Book Review: A Kind Wish by Jashan Sidhu

“Nothing hypes me up like kindness these days.”

When you have lived a considerable number of years in this world, 29 in my case, it’s natural to feel a bit lethargic or numb to most of the external stimuli or ideas around you. We read so much negativity in our news and witness too much hate on social media every day that we have become too tolerant of them. When I was in my teenage years, I used to feel so charged up and angry when I heard a misogynistic sentence or conversation at my home, school or in my neighbourhood. In my early 20s, corruption, scams, and cases of domestic violence or sexual abuse used to boil my blood so much that I felt the need to react to them in some way. Cut to 29; am I really the same person who used to rebel about the things she hated every day?

I’ve gotten used to the idea that we live in an unfair, imperfect world. I know good movies always have grey characters instead of black and white ones because real life only has grey characters. We are all grey. We have all done something we are not proud of. Something that makes us feel disappointed about ourselves. Hurting a friend with our words, letting down our family at a moment when they needed us a lot, not loving enough, hesitating on truth or delaying a just act; we’ve all done something we wish we could correct. I look back at many past moments in my life and reexamine the things I believe I had done right and wonder: I wish I had focused more on being kind instead of being right.

I recently read the book ‘A Kind Wish’ by Jashan Sidhu published by Papertowns, India. I would classify it under the genres like ‘Children’s books’ and ‘Fantasy’. It is a book that focuses on the theme of kindness. It has characters with both light and darkness. But the characters like the protagonist Dave or his love interest, Elaine, are people who always know the right thing to do in even the most difficult moments. They always choose love and kindness, despite the hardships that they have to endure for it.
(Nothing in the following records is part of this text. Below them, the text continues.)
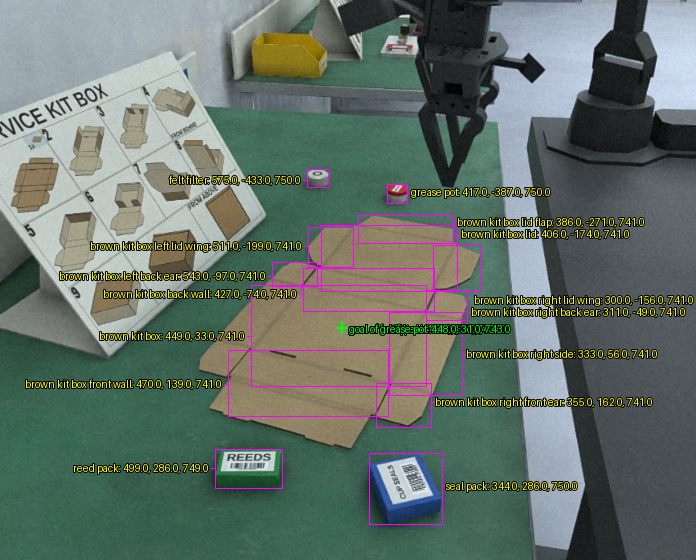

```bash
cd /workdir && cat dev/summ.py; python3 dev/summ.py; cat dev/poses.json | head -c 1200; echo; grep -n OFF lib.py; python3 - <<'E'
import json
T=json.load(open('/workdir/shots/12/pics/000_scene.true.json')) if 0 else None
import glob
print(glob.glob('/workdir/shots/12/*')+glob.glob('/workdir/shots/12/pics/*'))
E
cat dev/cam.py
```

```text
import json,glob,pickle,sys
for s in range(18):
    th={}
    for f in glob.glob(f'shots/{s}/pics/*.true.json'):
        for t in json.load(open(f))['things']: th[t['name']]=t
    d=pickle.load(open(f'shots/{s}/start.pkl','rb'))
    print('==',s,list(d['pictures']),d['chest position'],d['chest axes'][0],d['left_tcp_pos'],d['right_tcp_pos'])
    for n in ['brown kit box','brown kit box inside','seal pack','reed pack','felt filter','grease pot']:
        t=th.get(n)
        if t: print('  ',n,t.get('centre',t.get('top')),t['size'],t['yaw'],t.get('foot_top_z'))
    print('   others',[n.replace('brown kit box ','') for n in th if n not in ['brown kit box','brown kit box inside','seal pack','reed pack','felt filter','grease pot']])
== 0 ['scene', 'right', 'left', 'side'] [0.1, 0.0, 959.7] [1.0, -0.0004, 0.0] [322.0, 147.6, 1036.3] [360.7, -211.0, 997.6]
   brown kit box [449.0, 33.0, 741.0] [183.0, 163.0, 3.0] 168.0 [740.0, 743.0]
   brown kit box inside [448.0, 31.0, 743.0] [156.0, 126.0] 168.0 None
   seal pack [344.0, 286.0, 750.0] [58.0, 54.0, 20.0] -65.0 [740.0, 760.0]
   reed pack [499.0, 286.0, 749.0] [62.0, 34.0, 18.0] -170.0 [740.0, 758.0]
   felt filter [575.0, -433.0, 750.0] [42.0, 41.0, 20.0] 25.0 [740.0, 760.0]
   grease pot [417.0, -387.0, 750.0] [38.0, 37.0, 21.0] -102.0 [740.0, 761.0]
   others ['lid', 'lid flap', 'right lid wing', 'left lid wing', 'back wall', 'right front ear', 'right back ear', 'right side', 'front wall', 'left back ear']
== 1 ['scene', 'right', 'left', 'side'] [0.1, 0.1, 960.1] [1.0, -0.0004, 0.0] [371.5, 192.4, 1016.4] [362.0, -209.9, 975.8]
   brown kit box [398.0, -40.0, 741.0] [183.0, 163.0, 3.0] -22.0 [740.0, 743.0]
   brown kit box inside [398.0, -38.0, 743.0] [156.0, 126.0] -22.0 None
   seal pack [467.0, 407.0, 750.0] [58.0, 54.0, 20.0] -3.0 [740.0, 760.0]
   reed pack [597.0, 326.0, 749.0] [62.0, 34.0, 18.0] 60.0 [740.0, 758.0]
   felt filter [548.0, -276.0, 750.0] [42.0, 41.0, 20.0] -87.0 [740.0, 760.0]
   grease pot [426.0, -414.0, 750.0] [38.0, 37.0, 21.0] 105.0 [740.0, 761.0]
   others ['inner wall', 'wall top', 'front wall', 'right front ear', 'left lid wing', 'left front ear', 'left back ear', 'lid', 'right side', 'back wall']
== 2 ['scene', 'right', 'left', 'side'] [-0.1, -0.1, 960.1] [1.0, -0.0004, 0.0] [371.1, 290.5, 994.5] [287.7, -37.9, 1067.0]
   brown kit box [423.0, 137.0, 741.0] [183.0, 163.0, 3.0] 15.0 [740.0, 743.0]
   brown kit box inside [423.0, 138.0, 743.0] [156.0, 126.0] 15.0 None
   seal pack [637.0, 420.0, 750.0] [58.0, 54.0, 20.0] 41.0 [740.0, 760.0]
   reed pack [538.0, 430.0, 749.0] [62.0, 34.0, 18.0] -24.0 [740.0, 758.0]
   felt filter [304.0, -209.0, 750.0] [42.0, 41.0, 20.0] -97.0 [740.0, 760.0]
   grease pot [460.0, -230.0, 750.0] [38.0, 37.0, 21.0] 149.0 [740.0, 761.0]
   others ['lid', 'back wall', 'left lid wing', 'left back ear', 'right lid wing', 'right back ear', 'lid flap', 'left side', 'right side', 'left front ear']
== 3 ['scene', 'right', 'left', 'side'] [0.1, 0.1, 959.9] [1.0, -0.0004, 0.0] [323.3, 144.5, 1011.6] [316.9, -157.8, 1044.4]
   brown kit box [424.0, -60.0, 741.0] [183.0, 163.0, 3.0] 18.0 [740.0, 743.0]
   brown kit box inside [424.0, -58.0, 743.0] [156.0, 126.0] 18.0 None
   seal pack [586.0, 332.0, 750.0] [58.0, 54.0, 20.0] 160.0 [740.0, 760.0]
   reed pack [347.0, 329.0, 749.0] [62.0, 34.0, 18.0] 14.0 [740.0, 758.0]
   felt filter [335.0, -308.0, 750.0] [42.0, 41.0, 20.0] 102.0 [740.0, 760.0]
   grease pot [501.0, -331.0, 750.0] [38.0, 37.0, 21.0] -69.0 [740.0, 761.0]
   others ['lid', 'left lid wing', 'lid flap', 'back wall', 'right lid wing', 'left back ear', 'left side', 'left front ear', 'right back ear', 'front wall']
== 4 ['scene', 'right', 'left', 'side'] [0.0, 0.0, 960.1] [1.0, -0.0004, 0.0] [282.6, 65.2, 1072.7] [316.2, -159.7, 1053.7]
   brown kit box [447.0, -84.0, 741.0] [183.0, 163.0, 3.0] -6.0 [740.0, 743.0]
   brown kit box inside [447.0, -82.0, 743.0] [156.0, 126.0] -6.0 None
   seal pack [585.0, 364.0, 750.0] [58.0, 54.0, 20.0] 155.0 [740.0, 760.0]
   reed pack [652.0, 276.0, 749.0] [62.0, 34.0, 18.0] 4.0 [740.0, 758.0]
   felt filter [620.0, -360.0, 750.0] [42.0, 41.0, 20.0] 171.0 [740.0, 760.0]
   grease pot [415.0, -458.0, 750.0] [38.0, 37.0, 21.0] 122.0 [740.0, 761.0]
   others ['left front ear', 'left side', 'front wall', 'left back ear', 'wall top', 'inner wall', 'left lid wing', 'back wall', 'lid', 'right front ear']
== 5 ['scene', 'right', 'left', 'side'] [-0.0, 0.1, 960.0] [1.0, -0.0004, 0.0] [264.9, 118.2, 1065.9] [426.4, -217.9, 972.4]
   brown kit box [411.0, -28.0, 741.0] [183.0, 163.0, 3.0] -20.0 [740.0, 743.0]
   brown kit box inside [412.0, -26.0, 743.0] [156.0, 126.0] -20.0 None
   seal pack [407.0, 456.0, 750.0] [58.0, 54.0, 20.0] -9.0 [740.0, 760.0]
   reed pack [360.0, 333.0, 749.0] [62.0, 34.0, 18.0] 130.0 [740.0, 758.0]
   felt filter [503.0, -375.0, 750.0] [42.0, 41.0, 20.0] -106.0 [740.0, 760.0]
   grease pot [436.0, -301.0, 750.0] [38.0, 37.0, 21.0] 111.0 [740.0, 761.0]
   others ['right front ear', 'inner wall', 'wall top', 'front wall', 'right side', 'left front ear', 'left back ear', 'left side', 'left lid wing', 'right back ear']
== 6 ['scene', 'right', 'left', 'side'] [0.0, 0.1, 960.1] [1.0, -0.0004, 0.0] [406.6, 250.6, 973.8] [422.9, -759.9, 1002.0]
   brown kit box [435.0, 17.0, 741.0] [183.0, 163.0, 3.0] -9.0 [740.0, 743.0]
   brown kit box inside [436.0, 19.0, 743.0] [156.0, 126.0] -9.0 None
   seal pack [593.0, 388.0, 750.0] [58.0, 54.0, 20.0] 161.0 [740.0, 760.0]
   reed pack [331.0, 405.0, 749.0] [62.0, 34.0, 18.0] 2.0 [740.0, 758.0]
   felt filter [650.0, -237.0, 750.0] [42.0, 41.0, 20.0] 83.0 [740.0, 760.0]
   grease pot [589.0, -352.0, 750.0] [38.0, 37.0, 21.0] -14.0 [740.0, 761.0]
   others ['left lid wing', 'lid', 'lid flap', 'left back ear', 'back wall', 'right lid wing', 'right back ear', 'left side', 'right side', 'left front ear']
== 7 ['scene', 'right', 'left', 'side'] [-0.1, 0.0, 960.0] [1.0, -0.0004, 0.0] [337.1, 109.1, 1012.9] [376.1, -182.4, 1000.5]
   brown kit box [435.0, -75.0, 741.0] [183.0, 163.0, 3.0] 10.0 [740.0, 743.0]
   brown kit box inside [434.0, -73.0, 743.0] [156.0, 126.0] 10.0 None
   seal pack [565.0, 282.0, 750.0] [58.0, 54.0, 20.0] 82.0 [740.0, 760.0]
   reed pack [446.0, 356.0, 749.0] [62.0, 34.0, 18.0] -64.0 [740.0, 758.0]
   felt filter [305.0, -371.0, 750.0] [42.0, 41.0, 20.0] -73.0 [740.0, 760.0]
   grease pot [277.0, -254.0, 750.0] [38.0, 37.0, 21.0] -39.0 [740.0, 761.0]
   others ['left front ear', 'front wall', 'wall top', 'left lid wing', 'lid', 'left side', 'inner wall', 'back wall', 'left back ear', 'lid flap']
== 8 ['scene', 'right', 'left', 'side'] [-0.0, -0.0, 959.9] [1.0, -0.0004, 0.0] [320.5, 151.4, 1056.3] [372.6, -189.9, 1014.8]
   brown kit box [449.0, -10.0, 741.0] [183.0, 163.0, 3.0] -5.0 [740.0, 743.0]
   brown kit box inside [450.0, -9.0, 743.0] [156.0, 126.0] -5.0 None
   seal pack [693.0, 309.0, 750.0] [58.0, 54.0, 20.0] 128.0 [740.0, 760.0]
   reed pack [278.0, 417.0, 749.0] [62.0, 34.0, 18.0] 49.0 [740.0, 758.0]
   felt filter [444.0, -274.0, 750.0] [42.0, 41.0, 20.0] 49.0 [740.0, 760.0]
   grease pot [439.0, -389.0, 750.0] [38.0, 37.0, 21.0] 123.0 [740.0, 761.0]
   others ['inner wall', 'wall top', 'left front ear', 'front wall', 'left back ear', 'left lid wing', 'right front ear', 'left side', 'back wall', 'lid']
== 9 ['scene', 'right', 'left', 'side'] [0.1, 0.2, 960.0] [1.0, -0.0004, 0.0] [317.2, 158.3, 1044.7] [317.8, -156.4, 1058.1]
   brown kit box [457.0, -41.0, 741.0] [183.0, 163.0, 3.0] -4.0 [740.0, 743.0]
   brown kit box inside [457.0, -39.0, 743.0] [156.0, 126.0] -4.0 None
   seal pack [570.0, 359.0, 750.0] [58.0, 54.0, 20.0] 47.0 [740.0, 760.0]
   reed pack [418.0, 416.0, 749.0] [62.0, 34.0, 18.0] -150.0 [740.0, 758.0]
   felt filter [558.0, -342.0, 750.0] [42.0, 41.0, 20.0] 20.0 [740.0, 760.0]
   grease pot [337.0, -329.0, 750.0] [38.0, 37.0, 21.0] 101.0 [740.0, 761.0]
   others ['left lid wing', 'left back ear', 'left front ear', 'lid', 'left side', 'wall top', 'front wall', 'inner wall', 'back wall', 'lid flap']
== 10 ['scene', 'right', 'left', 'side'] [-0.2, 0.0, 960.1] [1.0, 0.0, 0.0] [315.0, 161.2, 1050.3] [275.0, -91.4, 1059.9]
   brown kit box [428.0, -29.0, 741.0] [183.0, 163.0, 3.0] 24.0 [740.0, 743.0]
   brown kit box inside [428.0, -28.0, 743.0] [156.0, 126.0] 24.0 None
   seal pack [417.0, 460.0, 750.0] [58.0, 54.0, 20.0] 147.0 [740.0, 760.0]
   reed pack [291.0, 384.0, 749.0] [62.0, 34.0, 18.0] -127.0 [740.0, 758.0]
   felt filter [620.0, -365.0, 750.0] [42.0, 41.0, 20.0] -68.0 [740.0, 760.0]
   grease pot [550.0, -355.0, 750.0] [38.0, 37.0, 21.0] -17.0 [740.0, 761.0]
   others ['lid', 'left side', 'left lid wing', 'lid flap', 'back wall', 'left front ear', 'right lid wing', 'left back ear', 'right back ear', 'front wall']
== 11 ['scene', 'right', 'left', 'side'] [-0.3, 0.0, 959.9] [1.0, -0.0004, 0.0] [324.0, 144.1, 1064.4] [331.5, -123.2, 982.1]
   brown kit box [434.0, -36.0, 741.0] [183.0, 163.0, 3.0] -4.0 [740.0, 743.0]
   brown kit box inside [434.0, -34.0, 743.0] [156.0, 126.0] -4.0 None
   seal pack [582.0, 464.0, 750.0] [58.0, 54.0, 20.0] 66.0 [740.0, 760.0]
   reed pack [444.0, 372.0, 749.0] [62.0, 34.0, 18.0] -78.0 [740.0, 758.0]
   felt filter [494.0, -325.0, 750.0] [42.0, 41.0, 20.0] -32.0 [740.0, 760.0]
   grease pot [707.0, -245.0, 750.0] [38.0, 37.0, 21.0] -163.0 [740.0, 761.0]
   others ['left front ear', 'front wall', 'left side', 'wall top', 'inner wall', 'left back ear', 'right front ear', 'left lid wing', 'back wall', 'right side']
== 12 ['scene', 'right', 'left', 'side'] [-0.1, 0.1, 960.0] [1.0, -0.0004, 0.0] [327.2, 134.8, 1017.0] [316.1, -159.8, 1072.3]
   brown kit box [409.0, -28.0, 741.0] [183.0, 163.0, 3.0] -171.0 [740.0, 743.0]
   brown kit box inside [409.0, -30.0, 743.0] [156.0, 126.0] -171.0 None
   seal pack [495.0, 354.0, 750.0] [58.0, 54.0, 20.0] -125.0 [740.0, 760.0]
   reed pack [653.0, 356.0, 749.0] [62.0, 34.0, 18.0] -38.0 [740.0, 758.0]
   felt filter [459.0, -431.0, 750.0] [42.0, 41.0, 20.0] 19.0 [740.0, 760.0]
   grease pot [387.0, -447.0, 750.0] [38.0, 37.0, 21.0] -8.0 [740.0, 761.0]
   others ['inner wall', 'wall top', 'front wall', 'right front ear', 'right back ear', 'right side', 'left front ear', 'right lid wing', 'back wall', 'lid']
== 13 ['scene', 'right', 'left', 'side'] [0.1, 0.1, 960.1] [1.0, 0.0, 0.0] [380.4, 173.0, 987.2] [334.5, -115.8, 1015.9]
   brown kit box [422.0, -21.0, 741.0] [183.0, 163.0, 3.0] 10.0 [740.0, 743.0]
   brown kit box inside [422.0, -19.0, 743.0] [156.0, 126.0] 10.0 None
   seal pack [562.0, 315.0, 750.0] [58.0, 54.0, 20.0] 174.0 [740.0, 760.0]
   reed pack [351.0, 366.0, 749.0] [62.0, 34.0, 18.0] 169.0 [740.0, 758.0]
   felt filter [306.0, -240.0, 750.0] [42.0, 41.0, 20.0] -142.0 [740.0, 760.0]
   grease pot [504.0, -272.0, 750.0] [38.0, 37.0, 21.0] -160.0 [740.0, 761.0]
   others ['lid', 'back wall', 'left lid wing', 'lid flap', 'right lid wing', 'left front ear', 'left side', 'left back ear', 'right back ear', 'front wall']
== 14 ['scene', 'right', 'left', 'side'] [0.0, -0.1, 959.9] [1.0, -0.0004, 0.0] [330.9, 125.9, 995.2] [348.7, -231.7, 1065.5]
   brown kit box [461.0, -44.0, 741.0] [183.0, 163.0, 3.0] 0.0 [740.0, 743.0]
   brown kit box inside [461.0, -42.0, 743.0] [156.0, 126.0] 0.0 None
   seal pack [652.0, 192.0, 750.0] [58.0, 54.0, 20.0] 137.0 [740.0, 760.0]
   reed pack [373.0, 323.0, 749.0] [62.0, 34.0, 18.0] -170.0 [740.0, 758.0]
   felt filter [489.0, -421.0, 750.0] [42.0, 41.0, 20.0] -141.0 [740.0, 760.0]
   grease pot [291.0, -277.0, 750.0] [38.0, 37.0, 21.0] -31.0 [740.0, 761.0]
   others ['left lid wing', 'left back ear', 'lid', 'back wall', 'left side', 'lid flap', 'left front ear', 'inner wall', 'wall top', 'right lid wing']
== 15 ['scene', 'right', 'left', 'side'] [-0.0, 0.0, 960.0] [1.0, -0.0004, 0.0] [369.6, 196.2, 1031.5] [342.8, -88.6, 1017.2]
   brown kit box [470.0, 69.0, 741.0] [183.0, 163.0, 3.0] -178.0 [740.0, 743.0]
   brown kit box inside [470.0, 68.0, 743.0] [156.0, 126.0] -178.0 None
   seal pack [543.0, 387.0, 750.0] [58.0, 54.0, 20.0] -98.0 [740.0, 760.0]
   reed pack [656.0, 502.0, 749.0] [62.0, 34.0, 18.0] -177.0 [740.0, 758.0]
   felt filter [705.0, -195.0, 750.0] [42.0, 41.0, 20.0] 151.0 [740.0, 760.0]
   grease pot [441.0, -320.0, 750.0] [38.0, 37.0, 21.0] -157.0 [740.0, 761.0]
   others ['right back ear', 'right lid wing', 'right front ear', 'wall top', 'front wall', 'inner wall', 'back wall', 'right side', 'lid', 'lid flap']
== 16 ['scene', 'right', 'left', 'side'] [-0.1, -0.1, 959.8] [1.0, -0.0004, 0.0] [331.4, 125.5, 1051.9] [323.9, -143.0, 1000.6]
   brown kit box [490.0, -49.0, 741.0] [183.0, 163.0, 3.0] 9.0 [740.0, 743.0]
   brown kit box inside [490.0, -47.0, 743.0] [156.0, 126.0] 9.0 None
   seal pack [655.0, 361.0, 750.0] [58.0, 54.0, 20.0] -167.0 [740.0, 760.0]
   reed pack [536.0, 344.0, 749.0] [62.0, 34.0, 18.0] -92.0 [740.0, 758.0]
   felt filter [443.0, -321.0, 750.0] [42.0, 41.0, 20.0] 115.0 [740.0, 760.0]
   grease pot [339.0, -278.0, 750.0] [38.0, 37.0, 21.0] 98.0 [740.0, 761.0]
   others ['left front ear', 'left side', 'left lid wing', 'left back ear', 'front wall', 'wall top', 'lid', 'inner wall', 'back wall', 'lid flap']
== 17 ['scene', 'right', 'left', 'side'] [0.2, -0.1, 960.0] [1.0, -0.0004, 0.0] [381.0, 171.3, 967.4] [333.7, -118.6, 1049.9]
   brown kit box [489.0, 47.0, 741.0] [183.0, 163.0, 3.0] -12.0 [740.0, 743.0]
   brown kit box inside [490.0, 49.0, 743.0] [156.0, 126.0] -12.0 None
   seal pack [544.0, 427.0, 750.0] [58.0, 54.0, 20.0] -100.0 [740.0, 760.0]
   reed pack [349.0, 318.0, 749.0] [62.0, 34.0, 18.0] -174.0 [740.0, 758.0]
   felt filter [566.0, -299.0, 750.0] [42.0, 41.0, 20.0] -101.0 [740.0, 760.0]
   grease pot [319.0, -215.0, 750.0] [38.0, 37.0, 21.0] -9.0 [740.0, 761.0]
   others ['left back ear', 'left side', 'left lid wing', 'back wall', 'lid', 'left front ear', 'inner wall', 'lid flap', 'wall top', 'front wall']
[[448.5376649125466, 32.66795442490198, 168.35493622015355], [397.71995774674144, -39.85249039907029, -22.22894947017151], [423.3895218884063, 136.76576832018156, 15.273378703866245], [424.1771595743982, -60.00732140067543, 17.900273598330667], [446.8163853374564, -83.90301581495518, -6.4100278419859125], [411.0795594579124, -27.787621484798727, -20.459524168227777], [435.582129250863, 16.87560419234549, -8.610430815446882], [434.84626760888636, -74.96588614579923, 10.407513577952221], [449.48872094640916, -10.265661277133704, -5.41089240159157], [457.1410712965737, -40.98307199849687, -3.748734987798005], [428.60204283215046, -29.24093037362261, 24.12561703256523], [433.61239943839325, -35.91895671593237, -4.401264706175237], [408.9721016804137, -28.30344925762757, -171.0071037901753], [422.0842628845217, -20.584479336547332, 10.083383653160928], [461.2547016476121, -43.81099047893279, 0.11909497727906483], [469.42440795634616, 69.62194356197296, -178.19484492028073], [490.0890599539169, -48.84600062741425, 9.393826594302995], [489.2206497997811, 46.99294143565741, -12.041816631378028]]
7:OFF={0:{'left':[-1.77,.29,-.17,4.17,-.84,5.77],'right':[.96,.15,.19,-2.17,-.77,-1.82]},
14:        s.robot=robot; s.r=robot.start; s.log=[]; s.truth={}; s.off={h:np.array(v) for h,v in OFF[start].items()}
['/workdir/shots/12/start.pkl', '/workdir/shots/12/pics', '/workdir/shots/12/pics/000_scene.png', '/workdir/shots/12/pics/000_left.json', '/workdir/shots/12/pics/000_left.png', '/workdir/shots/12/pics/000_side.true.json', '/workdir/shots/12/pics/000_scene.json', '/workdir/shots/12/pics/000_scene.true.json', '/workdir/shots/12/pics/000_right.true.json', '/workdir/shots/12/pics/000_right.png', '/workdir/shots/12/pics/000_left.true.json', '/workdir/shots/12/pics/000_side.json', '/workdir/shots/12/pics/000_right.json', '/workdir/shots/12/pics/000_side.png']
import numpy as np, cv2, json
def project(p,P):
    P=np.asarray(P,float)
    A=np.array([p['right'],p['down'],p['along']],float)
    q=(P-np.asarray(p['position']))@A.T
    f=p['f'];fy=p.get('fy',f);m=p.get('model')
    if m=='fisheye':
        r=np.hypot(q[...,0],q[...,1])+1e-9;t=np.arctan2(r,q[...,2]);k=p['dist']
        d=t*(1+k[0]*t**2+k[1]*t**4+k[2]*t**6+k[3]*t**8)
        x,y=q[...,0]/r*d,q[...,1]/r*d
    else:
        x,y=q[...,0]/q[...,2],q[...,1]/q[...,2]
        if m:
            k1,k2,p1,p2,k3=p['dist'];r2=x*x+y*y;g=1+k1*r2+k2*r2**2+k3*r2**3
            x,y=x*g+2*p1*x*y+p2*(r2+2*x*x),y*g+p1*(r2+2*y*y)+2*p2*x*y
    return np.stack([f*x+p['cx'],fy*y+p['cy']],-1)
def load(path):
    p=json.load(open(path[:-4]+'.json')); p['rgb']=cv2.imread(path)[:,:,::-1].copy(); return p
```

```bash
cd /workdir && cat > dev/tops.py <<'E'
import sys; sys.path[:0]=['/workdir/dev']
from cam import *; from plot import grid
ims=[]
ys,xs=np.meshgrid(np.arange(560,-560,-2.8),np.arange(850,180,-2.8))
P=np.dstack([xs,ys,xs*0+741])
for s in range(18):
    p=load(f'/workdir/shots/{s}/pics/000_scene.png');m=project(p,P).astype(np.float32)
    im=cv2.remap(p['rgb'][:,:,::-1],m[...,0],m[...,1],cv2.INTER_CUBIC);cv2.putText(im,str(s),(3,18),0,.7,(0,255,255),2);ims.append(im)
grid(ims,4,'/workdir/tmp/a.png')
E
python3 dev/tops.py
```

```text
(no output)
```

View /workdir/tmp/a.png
King Arthur and Queen Svanne of the Kingdom Blestaire had huge hopes for the Servotum or the magical awakening ceremony of their firstborn child, Prince Dave. But crushing an entire kingdom’s hope, Dave became the first person to be born in Blestaire without magic. His parents abandoned him. A maid was assigned the task of bringing up him as her child. The people in the kingdom were warned not to talk about the incidents. If they did, they were burned to death.

As a man without magic, the whole kingdom disrespected and hated him, except the kids and his invisible, comical friend Ling. Despite a life of hardship, Dave has only love and kindness in his heart for others. But he isn’t always too kind to himself. He dreams of creating a world without hatred. But the sorrow and pain inside him surrounded him like a cold winter of loneliness. That is when Elaine enters his life like cherry blossoms on snow, like a beautiful spring. The events that ensue their encounter change their lives around. If I had to sum up this book in one line I would say – in a tale with magic and monsters, love and hate, poetry and prose, kindness takes centre stage.

The story reminded me so much of the barbie stories I watched as a kid. A kingdom, an abandoned child, a magical friend, a love interest, an evil villain, monsters – the book has all the tropes of a Cinderella story. The picturisation of the scenes within the story reminded me so much of Japanese, Chinese or Korean movies I’ve watched; maybe because of the mountains, the spring, the forest, the trees, flowers, and the cherry blossoms on the snow. The narration that uses both poetry and prose hints at a skilled craftsman behind the pages.

As adults who think negativity and darkness are the reality, the idea that kindness can triumph over evil might seem so idealistic or fairytale-ish. But I think the kids will love reading it. As I already hinted at the beginning of this write-up, nothing hypes me up like kindness these days. So even though this is a black-and-white, dream-like, far-from-reality-ish story, I loved reading it.

The book is full of long but quotable quotes. I also enjoyed the quotes about kindness from other authors added at the beginning of each chapter. I couldn’t help but notice issues in areas like punctuation that could be solved by one more round of proofreading. Eg: double punctuation – ,.

Overall it was a refreshing, positive, short read for me with just 59 pages. My rating is 3.5/5.

“In the core of their hearts, all people are kind. It’s just that sometimes the world gets to them faster than the beats of their heart, and they forget all about kindness. It just goes on to show that they have not witnessed the kind of magic that slows down the world around you and makes you appreciate the wonders and genius that have always been around them.”